Parallel to this, we learn of the obsessive rituals that Don Rigoberto performs on a nightly basis, each day of the week concentrating on a different part of his body. This is one area where he feels wholly and completely in control. “His iron will to control the unpleasant arbitrary acts of his body, forcing it to exist within certain aesthetic rules, never going beyond limits fixed by his sovereign taste – and, to a certain extent, Lucrecia’s – thanks to techniques of extirpation, trimming, expulsion, irrigation, friction, tonsure, polishing, et cetera, which he had finally mastered, as an excellent workman masters his craft, isolated him from the rest of humanity and produced in him that miraculous sensation – which would reach its apogee when he joined his wife in the darkness of the bedroom – of having escaped from time.” The writing is fascinating and held me in its grip even as I read, with a degree of astonishment, the incredibly detailed account of, among other ablutions, the evacuation of his bowels. Three page’s worth of intricate descriptions of this task. It blows my mind to think that anyone could include this in a short book and make it work. Vargas Llosa does just that.

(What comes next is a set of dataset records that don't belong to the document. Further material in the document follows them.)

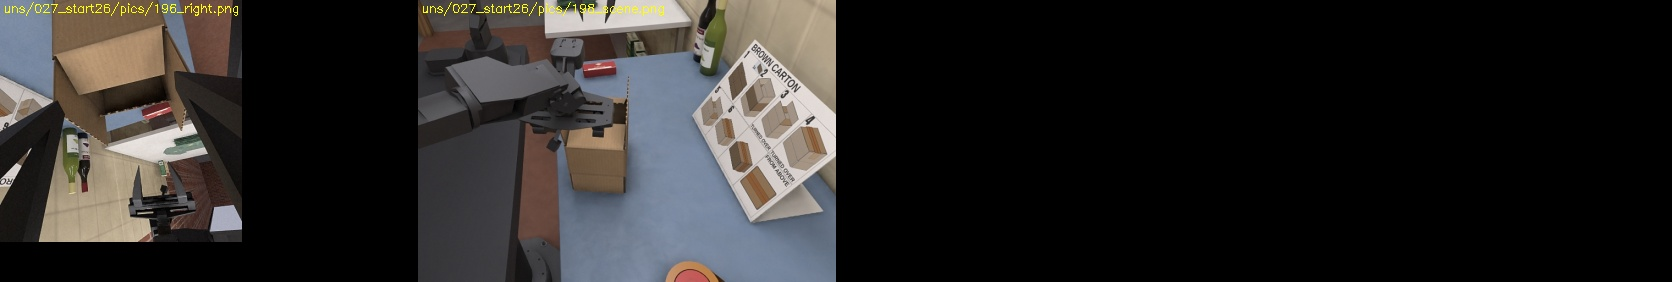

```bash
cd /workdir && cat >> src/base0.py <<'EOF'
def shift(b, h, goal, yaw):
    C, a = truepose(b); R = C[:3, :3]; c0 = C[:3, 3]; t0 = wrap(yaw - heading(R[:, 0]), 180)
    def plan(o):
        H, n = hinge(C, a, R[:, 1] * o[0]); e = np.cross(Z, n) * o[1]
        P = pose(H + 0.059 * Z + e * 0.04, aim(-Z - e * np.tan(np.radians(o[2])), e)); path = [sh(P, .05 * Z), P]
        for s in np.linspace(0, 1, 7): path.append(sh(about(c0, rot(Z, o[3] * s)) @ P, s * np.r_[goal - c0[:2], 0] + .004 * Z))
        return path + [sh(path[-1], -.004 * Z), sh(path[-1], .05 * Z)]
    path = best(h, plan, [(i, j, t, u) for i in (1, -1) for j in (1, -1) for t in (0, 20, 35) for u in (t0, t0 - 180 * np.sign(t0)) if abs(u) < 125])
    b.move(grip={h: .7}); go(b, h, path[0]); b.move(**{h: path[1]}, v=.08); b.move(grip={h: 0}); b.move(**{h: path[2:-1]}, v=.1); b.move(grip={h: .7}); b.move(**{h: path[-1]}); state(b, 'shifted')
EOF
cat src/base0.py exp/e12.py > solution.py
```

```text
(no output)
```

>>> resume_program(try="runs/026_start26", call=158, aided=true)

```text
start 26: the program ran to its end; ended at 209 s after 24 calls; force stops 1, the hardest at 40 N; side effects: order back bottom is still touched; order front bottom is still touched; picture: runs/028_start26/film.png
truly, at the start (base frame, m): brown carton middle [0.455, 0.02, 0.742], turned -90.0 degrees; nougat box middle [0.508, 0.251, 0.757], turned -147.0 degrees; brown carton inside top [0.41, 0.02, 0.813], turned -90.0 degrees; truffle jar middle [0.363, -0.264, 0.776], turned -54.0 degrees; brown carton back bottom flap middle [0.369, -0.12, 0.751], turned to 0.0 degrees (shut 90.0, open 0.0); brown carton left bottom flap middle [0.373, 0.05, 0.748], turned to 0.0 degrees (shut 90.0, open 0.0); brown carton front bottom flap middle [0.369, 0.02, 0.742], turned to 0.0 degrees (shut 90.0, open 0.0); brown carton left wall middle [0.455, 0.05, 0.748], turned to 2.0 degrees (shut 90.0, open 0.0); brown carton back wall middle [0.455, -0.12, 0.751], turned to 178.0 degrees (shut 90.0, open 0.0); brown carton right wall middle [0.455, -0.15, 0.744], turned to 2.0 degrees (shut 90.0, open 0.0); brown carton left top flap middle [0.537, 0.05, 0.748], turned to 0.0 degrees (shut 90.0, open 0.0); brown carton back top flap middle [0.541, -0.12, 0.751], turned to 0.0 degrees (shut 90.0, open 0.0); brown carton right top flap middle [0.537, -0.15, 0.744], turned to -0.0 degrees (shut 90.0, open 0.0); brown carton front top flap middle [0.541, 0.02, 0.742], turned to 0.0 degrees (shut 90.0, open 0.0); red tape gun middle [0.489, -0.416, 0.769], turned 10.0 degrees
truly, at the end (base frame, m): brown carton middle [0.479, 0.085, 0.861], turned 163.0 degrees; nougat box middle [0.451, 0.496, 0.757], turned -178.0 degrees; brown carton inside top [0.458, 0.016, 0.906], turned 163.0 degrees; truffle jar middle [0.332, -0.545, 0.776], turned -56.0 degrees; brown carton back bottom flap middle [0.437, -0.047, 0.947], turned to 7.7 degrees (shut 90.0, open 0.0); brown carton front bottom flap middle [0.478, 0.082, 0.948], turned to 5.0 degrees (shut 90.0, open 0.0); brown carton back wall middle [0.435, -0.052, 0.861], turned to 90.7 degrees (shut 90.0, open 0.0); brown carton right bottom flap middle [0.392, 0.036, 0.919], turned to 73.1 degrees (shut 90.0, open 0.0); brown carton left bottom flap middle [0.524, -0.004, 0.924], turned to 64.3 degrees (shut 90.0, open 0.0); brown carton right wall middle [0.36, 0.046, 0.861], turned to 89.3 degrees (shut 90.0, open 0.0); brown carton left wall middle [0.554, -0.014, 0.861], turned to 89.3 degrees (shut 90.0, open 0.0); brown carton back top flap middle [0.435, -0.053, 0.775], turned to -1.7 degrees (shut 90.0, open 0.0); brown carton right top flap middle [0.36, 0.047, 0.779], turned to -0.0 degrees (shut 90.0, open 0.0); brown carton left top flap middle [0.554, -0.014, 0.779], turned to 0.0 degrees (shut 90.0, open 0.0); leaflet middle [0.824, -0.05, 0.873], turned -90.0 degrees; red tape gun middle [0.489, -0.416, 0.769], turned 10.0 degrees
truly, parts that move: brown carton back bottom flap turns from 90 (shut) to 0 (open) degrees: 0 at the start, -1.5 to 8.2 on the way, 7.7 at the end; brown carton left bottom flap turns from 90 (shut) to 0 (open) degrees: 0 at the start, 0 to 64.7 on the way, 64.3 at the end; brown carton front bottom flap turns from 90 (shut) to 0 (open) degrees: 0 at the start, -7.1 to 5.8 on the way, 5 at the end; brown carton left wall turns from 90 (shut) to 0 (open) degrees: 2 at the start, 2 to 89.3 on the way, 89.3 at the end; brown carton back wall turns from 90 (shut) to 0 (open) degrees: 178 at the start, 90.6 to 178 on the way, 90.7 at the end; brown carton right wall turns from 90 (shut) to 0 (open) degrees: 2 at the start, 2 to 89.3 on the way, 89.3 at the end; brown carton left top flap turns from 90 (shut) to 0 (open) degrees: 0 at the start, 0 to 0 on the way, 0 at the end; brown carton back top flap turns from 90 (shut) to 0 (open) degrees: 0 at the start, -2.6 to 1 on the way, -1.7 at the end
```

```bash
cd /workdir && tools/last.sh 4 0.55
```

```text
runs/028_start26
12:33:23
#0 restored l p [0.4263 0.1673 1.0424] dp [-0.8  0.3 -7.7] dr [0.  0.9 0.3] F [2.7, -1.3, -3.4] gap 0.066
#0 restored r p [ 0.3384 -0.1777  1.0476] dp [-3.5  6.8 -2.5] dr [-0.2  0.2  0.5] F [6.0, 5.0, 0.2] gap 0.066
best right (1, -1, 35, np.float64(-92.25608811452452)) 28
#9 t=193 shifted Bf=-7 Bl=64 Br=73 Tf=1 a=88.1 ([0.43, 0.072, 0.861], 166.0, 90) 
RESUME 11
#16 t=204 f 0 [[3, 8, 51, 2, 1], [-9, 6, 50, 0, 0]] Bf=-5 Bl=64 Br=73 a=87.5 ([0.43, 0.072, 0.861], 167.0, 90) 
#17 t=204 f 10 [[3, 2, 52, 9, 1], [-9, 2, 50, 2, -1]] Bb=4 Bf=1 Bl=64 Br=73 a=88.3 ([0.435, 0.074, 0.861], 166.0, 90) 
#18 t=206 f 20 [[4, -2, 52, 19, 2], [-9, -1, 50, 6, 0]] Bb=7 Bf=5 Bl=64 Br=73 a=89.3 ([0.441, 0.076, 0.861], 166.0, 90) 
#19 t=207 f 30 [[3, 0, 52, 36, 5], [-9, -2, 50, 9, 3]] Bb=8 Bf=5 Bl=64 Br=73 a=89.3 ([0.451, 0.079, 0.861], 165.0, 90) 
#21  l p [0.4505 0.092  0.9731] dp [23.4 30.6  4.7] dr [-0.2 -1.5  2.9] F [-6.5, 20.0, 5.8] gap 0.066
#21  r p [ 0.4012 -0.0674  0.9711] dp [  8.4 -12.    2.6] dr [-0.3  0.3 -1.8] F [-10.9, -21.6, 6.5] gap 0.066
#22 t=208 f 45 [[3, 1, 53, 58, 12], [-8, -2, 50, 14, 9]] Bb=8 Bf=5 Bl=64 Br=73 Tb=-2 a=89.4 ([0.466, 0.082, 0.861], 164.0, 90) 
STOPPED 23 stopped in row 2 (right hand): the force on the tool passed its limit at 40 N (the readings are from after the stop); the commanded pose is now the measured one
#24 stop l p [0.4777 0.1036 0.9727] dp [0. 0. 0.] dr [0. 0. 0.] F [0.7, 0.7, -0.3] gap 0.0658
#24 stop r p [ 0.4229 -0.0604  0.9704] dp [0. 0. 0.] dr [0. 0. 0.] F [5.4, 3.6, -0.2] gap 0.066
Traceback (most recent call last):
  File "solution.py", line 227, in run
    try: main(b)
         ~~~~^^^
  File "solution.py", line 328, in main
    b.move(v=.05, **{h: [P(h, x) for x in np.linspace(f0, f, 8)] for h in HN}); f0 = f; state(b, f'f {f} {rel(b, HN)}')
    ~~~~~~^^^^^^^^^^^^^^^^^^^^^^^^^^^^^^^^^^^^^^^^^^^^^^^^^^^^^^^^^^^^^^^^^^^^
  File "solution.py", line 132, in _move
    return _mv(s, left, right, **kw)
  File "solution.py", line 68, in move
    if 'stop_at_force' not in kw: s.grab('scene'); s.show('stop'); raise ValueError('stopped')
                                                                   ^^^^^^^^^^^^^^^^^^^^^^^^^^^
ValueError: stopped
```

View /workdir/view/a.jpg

So far so good. Enter the uncomfortable, controversial, creepy arena of the novel. Very quickly we learn of the intense relation erupting between Lucrecia and her prepubescent, cherubic, angelic looking, innocent stepson. His age is not specified, however, at one point Lucrecia has to kneel so that their heads are at equal levels. 10, 11 years old? Alfonso spies on his stepmother during her nightly bath and manipulates a situation through hugs, kisses and threats – a bit of a stretch for me – until achieving his purpose. OK – this made me horrificably uncomfortable having brought up 3 boys of my own. On the other hand, Lucrecia, who has recently turned 40 (and from experience I totally understand how traumatic that birthday can indeed be), has vowed to never grow old and ugly – to remain beautiful at any cost. It is in this frame of mind that Lucrecia alters reality to justify her needs, throws caution to the wind, comes up with a moral justification to the behavior that she knows to be immoral. In doing so, she reinforces her perception of youth, and perceives Foncho’s cherubic, innocent face as validation that what she was doing was justifiable. After all how can anyone so beautiful be diabolic? Impossible.

And so it is that the surreal world created by Rigoberto and Lucrecia cracked.